Idontgiveagriffindamn · 16/08/2022 18:54

I’ve been through exactly this but I was going on maternity leave rather than leaving the company. The person you line manage could be the person I managed!
When I took over line managing then I had to address sickness as this hadn’t been done with the previous manager, address performance concerns and also financial integrity (worked for a bank). She played the victim throughout and told everyone else a pack of lies. That was the hardest part because you can’t say anything. A couple of people mentioned it to me outright and I just said I cannot discuss this with them as it was confidential.
That actually worked against her in the end as she tied herself up in lies and couldn’t get her story straight.
You have to remember that just because it’s an unwarranted grievance HR have to investigate otherwise they open themselves up to genuine claims.

Also remember you’re out of there soon and you never have to deal with her again. With my person it affected her after I left as I was asked about her by someone I knew when she went for a job at another company.
I use her as an example in interviews of managing difficult colleagues, HR process. She did wonders for that side of things for me.
I got a sick note for the last 2 weeks that I was working as she was affecting me so much and I have other pregnant related health issues that were exacerbated. If you feel you can’t cope go down this route as well.

devildeepbluesea · 16/08/2022 19:12

Whilst it is true that impact is more important than intent, that does not mean that managers shouldn’t manage.
From what you’ve said you’ve done everything right. If I was your union rep or companion I’d be making noises in the hearing about the employee’s behaviour constituting upward bullying by manipulating you into being scared to do your job.
I know it’s easy for me to say but I honestly don’t think you have anything to worry about.
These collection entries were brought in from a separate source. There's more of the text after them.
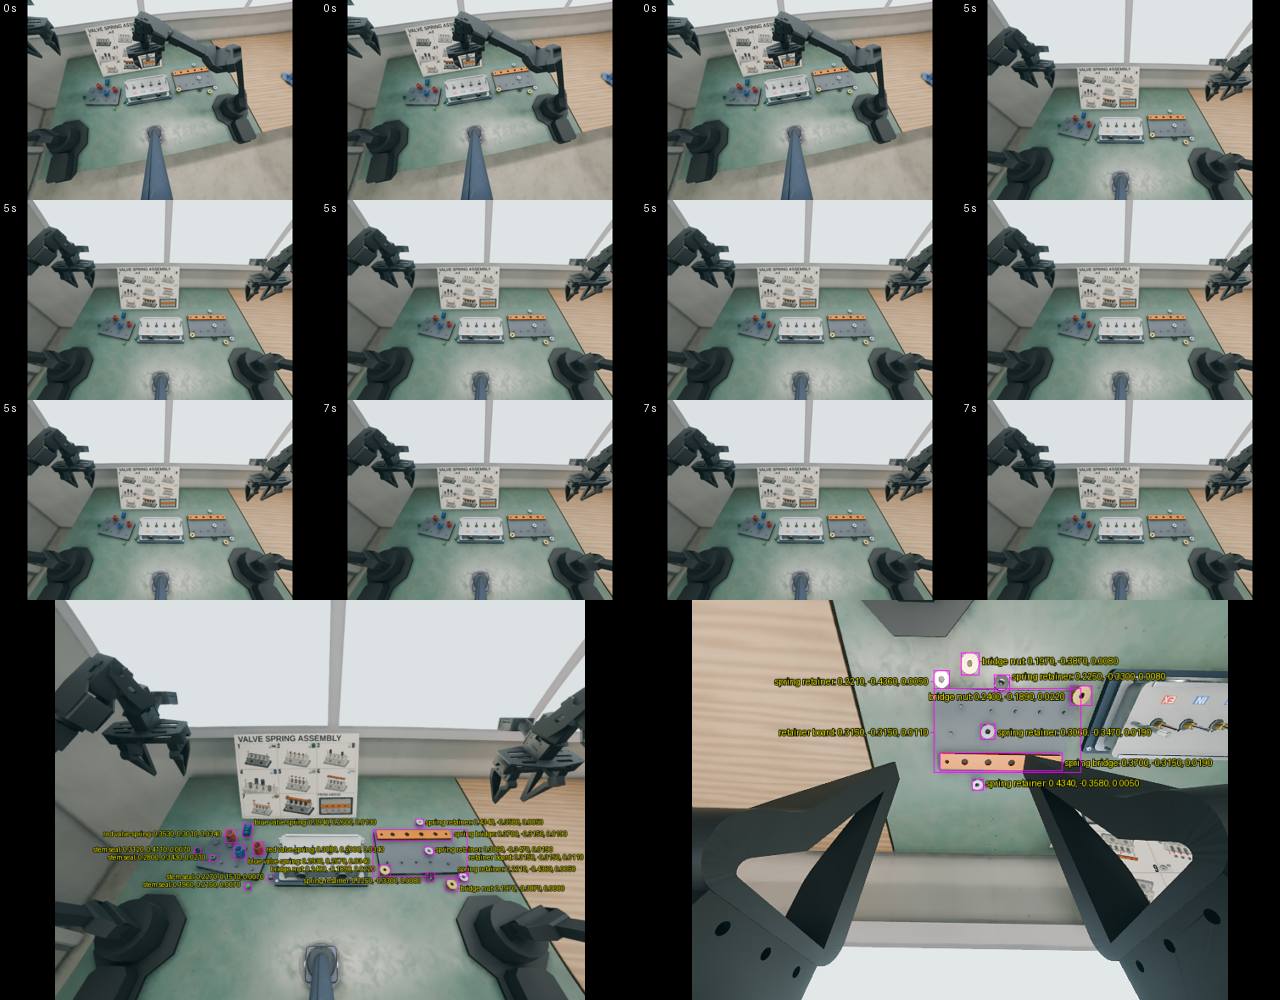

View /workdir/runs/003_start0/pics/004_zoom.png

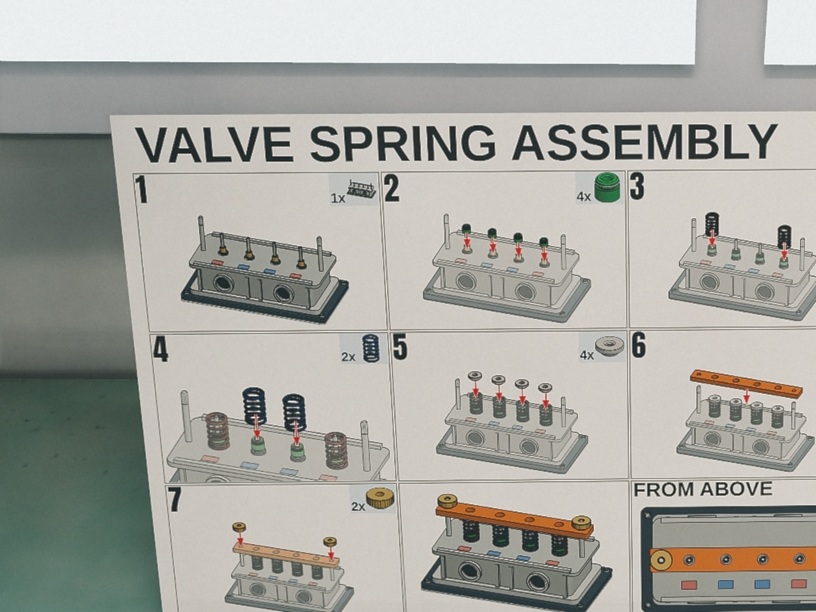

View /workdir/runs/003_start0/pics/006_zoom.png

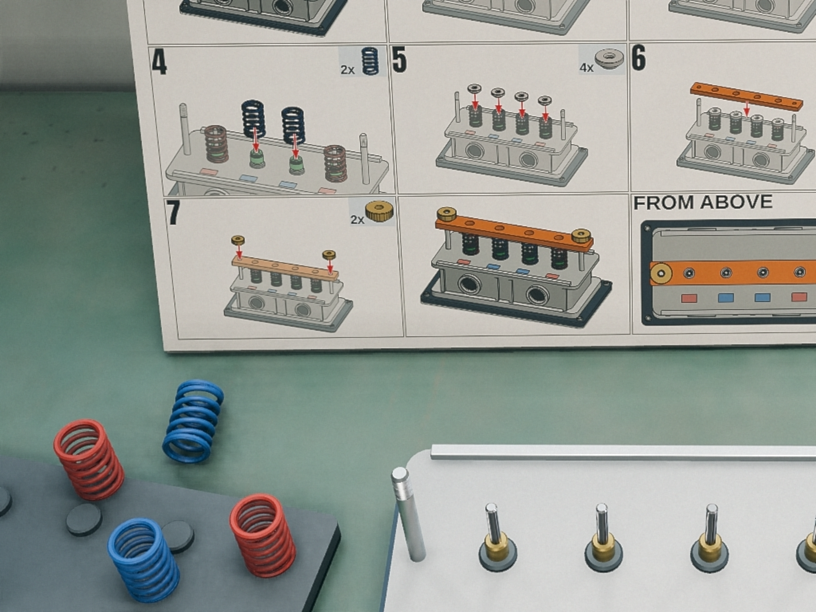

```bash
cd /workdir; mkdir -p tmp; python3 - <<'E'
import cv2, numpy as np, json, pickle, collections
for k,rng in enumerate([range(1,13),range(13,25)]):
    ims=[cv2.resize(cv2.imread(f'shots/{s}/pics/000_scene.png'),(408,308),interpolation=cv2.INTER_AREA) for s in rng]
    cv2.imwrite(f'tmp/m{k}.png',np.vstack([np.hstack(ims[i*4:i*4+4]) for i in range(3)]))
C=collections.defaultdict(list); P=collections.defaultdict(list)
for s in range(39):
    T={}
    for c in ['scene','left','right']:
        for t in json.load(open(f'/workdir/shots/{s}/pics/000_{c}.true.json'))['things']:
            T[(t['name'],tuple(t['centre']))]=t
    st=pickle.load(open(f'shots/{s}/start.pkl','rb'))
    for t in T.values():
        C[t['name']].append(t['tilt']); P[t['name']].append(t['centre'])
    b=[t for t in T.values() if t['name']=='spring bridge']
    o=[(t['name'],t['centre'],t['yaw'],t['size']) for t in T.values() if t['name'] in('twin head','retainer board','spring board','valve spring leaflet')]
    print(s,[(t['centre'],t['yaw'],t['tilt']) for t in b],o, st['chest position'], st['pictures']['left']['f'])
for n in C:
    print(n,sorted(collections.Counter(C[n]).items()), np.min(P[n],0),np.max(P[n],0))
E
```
plezzuns · 16/08/2022 23:52

It's been so hard because I just know they are talking about me to others but I can't prove it.

Hand on heart I don't feel I've done anything wrong. I've been over every one of my emails and I don't think I've ever even been abrupt. Occasionally at meetings I might have become frustrated but only in the way you normally might if you were having a relatively robust disagreeement with a colleague - no raised voices, no passive aggressiveness, certainly no abuse or intimidation. By contrast they have raised their voice to me and spoken to me in a manner I consider pretty aggressive and rude on several occasions. But I can't prove it.